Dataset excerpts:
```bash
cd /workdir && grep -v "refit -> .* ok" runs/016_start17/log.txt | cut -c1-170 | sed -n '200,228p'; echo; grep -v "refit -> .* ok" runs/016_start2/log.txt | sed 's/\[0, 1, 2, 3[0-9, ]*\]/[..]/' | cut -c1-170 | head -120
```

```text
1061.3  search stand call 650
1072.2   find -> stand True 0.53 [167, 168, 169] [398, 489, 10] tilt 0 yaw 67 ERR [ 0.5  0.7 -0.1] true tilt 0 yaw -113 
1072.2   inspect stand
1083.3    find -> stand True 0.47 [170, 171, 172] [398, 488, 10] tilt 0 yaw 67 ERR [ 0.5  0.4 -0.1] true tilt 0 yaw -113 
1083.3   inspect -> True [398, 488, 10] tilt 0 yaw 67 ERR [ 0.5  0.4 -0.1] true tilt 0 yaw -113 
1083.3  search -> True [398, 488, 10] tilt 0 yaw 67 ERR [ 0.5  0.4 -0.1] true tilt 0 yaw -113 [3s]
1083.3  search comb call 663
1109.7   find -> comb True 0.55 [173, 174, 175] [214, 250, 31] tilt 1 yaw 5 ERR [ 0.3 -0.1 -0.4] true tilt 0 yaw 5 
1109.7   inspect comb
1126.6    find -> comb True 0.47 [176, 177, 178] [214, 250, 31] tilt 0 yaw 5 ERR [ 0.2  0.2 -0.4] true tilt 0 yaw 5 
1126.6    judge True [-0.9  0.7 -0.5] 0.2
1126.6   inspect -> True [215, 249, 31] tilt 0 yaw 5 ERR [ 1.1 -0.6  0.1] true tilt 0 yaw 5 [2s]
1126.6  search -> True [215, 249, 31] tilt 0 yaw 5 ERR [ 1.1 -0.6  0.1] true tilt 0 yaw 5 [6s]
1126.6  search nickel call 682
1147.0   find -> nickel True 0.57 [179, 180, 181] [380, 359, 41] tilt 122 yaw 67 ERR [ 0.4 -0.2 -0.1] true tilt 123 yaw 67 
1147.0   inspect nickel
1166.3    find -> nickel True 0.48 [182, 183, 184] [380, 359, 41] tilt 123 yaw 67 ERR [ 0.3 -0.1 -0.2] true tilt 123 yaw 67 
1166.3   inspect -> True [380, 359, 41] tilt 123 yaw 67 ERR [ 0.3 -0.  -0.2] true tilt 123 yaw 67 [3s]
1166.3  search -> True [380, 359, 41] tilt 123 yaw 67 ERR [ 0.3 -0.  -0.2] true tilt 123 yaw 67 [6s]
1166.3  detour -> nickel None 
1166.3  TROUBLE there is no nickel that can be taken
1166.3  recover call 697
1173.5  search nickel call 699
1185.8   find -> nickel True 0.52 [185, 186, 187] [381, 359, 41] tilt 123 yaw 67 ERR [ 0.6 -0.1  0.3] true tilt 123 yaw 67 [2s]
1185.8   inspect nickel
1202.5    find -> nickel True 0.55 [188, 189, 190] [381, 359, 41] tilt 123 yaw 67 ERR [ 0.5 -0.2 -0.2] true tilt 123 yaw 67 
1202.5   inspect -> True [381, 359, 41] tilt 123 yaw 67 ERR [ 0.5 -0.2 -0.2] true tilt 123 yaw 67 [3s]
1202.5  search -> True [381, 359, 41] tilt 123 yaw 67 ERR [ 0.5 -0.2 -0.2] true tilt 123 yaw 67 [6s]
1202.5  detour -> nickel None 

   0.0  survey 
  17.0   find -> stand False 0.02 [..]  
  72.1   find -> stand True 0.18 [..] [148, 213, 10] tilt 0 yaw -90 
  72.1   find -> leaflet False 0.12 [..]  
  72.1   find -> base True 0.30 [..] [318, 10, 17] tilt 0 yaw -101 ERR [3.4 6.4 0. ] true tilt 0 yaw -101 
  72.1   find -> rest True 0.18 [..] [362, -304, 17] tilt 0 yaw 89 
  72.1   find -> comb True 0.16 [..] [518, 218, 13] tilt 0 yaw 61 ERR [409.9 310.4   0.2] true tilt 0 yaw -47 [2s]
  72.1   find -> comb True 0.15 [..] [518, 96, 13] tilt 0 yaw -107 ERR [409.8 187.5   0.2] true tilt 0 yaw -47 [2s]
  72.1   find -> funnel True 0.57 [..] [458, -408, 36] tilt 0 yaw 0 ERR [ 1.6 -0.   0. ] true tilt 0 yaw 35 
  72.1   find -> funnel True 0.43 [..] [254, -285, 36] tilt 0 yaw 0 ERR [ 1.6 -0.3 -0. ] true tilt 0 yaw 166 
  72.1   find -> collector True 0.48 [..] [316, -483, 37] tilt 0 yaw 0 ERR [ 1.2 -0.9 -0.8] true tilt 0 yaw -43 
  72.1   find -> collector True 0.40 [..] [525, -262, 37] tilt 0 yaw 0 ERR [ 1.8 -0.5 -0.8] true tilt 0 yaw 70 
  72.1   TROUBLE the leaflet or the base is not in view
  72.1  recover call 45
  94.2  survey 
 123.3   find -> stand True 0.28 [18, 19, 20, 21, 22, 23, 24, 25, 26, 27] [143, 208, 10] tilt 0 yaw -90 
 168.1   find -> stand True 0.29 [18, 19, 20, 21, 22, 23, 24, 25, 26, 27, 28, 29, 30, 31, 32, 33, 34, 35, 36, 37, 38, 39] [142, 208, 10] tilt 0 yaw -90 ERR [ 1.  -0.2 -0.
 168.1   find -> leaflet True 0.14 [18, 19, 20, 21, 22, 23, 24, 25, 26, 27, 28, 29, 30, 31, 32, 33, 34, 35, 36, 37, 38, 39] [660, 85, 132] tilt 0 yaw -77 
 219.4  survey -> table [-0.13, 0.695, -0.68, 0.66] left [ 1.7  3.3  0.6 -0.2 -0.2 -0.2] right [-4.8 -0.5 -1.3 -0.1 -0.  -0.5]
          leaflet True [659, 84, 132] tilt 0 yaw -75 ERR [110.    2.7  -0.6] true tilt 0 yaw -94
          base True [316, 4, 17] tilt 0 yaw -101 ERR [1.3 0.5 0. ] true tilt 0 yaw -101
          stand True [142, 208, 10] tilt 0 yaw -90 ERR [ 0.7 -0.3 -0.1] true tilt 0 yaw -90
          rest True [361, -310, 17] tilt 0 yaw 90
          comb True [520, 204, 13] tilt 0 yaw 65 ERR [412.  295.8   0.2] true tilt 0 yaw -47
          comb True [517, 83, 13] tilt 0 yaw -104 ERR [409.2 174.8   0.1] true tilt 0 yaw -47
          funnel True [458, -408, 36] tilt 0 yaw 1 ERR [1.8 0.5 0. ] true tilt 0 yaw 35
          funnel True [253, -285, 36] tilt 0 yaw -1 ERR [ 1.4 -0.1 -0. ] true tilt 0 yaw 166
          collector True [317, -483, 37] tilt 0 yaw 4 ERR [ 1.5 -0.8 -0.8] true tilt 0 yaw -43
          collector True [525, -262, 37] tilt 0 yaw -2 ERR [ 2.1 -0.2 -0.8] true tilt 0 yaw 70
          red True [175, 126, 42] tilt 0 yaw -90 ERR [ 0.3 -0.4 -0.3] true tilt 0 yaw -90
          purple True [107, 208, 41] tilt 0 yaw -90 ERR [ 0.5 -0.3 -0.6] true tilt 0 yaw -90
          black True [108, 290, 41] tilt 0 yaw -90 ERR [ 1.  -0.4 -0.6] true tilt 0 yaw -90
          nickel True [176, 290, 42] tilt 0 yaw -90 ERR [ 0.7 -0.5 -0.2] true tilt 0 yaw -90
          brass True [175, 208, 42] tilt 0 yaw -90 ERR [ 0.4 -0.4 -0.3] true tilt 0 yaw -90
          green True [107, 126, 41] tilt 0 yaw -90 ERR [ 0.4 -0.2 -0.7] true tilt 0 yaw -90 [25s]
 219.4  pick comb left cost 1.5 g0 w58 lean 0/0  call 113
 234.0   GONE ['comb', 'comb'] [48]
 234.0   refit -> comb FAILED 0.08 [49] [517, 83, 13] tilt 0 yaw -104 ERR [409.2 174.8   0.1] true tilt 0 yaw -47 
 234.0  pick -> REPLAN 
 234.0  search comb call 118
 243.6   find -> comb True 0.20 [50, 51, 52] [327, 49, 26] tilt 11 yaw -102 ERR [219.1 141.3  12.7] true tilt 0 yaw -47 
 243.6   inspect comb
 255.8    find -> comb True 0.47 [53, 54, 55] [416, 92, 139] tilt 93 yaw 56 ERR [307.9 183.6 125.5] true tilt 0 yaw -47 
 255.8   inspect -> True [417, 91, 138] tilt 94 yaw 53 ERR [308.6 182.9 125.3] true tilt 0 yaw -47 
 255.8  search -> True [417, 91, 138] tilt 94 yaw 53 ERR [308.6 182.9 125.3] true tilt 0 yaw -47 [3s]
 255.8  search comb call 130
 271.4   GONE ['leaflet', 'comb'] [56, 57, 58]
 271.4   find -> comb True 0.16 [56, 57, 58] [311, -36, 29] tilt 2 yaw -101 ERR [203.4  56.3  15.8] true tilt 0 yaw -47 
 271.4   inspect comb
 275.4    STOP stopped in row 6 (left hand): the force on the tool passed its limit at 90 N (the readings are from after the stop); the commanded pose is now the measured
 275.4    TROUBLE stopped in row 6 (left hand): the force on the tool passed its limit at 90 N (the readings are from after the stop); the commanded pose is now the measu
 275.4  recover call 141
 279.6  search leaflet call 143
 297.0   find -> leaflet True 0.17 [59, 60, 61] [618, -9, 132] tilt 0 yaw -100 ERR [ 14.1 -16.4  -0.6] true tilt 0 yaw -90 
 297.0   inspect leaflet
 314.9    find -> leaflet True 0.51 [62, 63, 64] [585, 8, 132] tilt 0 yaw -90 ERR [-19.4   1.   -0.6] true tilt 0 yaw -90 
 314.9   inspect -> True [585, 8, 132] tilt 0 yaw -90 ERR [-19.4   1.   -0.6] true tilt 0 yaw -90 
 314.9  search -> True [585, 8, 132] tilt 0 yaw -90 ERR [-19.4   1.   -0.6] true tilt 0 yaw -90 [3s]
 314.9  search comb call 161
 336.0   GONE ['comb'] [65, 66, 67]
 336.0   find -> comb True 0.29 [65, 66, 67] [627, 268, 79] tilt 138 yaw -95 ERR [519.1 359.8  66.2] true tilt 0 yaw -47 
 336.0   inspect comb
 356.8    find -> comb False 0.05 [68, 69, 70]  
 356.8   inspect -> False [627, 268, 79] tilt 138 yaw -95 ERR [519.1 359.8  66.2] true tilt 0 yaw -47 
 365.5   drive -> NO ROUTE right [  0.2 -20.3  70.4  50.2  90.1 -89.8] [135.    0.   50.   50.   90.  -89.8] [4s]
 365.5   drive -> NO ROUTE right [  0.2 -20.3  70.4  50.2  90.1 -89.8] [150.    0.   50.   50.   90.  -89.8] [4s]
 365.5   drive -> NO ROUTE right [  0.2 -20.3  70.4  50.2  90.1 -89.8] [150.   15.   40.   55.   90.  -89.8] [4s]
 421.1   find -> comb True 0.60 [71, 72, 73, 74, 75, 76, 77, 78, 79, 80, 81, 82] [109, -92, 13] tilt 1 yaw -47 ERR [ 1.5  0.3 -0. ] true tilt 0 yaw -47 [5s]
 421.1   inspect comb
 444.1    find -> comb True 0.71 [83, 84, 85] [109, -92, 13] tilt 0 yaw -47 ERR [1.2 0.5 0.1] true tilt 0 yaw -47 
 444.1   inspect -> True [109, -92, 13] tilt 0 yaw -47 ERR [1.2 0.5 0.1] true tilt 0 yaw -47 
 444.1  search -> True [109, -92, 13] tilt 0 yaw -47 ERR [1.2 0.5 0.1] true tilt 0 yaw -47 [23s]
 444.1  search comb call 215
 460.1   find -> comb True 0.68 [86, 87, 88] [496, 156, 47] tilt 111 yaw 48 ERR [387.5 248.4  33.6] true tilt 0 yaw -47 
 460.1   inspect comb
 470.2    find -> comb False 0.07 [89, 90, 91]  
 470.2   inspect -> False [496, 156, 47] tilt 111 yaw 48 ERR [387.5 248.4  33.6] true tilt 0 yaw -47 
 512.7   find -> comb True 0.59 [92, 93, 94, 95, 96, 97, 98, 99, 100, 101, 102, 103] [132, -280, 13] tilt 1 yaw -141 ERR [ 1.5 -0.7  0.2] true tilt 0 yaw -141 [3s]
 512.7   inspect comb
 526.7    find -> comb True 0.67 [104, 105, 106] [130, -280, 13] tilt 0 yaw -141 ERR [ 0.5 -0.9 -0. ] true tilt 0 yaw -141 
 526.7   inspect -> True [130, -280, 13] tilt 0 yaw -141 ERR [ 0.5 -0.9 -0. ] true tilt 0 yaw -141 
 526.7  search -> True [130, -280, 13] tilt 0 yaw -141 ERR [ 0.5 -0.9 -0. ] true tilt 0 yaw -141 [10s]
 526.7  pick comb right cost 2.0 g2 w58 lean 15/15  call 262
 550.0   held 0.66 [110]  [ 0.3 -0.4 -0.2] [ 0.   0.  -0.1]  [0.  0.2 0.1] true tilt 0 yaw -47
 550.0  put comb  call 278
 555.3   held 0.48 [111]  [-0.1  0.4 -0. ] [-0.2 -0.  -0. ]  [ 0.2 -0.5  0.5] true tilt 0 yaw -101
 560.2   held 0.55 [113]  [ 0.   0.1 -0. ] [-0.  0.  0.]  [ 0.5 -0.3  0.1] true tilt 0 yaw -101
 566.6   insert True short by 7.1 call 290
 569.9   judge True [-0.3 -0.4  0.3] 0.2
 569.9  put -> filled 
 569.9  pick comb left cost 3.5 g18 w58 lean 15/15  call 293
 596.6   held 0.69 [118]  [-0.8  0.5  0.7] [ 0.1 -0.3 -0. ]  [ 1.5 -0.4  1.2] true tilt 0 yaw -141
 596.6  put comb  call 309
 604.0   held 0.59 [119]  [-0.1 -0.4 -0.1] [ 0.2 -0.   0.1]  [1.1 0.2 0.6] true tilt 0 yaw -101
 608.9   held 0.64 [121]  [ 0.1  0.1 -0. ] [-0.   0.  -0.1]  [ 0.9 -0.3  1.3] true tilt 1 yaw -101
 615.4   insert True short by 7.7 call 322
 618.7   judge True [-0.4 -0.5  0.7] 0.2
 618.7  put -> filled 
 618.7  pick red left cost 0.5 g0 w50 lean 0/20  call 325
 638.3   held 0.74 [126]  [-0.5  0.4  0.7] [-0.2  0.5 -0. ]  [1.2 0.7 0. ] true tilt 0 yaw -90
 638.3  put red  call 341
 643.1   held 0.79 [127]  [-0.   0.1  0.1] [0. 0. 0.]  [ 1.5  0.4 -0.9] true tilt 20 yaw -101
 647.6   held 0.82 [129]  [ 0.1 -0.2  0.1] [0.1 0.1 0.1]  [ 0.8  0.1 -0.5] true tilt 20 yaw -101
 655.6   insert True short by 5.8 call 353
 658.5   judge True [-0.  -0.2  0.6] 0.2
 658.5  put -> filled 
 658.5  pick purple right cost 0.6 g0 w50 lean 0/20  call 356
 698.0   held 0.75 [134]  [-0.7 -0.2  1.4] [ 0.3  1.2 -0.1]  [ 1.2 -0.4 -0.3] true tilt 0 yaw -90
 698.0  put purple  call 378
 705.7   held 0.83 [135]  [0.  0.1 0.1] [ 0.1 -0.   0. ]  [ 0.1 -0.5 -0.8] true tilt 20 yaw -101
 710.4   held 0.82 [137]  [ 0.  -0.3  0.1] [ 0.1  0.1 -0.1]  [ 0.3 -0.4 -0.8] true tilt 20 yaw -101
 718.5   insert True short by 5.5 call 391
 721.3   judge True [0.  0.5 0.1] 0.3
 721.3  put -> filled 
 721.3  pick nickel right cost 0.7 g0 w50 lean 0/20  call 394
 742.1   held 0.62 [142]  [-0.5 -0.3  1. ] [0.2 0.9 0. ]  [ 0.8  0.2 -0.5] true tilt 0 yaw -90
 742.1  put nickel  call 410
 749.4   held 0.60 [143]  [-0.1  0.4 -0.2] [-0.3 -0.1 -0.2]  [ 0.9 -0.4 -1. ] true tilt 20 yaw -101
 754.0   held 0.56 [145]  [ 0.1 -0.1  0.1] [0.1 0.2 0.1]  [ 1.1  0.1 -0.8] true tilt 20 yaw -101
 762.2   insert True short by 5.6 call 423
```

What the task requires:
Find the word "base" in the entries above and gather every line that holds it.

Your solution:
  72.1   find -> base True 0.30 [..] [318, 10, 17] tilt 0 yaw -101 ERR [3.4 6.4 0. ] true tilt 0 yaw -101 
  72.1   TROUBLE the leaflet or the base is not in view
          base True [316, 4, 17] tilt 0 yaw -101 ERR [1.3 0.5 0. ] true tilt 0 yaw -101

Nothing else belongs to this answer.